D'Istanbul à Fleury-Mérogis, des chambres de bonne aux luxueux appartements temporairement désertés par leurs parents, du Kaboul Hotel d'Amsterdam aux commissariats de police, de la Cinémathèque à l'hôpital de Marmottan, ils créent, au-delà
d'une génération nouvelle, une race nouvelle, avec ses lois secrètes, ses modes de vie, d'habillement, son langage pittoresque, et sa culture, ou plutôt contre-culture. Ils étonnent, déconcertent, effraient même parce qu'ils ont rejeté systématiquement les «adultes» dont ils se méfient, et tout ce qui se rattache au monde des adultes : morale, traditions, idéaux – aussi les adultes les tiennent-ils pour des primates ou des Martiens, sans se rendre compte qu'ils sont tenus à leur tour pour des troglodytes.
L'auteur ne cherche ni à justilfier ceux de ses héros qui ont choisi l'alcool, la drogue, la délinquance ou la révolte, ni à les juger.
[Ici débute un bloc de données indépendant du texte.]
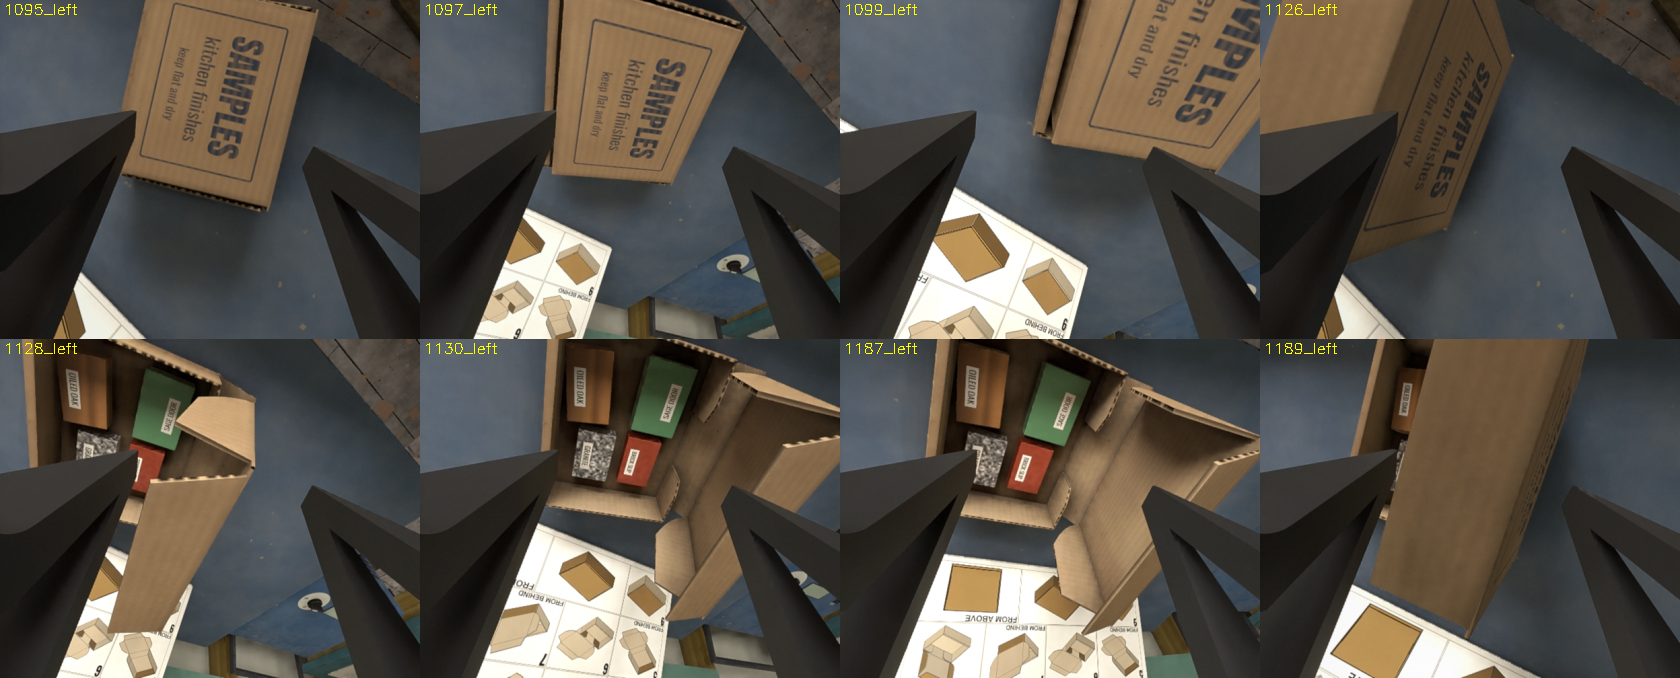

Il les laisse agir, parler, s'expliquer, délirer ; il les laisse exprimer pleinement leur désarroi intérieur, leur angoisse devant un monde qui leur paraît frappé de démence, leur dérive, leurs
élans romantiques, leur refus de «suivre le mouvement» en reproduisant les schémas du passé. Héritiers d'une société en pleine mutation, ils sont incompris, blâmés, condamnés. Alors, victimes d'un racisme qu'ils retournent contre ceux qui l'exercent, de même que les Noirs proclament : «Black is beautiful!», ils ont pris pour slogan : «Youth is beautiful!»